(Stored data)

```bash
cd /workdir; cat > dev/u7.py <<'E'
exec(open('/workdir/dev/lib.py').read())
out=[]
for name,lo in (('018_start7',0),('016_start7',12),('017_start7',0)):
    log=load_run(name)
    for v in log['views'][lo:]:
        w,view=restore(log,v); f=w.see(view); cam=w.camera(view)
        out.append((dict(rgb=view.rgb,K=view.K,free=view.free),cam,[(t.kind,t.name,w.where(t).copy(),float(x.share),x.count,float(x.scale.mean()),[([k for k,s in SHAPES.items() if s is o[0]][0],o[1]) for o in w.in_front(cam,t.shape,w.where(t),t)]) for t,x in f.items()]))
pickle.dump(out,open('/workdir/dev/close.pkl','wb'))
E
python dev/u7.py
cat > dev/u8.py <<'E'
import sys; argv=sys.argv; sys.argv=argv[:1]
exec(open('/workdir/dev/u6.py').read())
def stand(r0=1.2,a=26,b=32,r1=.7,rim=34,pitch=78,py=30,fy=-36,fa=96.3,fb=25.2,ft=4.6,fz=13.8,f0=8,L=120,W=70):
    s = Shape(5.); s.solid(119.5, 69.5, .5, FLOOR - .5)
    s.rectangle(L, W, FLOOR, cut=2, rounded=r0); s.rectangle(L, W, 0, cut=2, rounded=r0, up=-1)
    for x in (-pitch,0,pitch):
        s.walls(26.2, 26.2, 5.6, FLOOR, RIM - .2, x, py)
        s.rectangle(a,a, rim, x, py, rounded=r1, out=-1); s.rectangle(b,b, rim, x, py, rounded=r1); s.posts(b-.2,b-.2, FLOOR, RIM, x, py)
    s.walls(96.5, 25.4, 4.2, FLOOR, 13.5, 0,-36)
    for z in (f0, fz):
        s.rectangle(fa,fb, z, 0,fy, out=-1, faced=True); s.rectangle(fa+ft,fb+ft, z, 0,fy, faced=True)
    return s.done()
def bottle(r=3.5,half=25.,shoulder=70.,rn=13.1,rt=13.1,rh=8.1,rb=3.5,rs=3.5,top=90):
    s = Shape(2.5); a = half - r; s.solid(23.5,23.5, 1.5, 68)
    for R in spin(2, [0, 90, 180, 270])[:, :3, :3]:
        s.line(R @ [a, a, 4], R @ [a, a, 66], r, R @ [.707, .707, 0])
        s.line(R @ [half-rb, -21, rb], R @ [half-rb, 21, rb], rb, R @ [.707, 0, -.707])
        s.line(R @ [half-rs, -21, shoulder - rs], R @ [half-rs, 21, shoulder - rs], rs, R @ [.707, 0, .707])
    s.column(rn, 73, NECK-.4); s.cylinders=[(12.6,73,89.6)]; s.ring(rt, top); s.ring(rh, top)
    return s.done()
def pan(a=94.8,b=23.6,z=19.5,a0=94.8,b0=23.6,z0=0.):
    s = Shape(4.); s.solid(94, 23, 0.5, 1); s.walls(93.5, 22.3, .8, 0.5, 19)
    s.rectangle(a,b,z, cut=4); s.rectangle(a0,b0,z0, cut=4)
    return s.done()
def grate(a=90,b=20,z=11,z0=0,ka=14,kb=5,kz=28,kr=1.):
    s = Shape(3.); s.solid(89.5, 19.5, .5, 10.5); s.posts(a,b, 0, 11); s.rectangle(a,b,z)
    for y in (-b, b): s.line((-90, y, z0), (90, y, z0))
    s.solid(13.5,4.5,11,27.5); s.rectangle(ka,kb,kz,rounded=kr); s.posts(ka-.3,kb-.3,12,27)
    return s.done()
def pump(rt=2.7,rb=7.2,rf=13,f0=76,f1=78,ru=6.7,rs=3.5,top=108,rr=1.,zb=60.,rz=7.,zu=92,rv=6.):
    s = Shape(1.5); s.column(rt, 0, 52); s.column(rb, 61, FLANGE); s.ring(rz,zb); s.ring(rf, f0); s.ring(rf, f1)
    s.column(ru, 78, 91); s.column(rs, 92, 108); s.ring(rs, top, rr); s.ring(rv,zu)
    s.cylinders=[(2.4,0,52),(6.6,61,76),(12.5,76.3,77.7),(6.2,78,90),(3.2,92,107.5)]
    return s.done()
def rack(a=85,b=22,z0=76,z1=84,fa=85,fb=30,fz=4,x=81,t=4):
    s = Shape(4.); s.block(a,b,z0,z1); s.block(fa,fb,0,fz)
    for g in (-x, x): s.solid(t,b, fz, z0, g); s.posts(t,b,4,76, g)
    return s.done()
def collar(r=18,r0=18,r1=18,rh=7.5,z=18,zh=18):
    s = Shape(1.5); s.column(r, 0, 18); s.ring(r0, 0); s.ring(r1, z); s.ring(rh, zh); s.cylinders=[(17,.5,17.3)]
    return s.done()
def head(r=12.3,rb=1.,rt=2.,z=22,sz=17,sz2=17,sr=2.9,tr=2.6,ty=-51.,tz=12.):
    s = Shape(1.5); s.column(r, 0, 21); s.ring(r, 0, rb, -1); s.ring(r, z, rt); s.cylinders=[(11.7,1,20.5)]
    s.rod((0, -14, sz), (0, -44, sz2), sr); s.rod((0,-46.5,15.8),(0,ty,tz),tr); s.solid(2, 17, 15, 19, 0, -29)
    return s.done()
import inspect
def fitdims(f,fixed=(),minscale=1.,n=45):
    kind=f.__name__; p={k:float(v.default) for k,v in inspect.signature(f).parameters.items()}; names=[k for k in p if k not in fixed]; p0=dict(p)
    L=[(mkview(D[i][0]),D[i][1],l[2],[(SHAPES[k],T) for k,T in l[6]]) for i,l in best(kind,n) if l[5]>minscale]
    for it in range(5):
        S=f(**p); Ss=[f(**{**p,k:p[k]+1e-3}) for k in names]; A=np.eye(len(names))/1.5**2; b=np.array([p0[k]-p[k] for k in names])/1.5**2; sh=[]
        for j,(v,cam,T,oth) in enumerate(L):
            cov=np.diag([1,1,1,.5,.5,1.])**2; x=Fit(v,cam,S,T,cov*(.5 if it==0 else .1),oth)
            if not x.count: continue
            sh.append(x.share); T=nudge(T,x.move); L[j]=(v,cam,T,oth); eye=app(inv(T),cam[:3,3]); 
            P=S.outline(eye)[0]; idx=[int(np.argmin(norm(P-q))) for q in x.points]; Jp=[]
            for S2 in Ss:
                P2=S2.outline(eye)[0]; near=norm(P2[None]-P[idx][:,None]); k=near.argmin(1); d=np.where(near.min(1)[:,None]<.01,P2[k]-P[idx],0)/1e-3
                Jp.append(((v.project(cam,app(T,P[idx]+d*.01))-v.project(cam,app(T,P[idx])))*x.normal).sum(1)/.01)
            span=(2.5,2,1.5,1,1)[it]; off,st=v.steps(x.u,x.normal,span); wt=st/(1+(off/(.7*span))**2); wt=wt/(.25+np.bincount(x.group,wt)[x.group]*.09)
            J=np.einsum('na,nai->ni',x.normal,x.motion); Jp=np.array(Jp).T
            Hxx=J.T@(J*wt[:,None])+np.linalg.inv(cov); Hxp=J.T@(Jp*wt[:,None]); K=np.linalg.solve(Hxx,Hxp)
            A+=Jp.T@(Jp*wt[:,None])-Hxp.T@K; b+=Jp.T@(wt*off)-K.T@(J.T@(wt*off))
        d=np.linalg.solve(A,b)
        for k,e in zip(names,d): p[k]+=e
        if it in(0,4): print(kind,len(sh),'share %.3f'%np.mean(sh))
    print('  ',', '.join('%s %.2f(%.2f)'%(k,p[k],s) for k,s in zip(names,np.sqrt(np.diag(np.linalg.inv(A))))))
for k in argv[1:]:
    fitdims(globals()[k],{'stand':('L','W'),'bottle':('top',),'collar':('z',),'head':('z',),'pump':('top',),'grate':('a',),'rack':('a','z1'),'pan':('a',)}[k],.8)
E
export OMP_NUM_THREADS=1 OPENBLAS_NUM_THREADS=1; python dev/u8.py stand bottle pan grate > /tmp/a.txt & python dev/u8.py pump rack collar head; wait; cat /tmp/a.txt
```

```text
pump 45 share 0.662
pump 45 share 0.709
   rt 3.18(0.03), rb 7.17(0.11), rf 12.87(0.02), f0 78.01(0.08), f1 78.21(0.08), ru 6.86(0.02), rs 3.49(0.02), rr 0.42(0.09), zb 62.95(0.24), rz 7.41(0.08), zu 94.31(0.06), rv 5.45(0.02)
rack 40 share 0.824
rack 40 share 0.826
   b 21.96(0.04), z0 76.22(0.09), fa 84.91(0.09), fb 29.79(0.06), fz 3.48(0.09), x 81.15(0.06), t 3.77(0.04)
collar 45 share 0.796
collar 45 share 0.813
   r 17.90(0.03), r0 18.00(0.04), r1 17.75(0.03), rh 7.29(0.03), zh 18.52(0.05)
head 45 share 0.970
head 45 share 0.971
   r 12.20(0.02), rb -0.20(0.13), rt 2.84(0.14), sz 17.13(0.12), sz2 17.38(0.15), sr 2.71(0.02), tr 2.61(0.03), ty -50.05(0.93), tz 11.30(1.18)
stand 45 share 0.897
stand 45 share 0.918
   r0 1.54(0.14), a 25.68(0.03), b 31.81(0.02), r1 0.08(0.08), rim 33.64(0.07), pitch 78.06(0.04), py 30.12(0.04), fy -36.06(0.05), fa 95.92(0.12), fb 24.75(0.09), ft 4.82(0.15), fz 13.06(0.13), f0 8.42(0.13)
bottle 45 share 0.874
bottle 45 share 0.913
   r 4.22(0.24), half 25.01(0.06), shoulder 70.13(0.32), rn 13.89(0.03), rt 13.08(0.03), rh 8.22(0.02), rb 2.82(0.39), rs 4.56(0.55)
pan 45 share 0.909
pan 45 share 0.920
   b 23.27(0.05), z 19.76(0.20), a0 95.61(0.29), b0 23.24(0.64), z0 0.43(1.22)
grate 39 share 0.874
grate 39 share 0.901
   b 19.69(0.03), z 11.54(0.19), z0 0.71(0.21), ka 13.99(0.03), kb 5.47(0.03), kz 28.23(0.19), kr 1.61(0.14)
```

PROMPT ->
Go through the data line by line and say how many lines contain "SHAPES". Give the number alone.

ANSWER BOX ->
2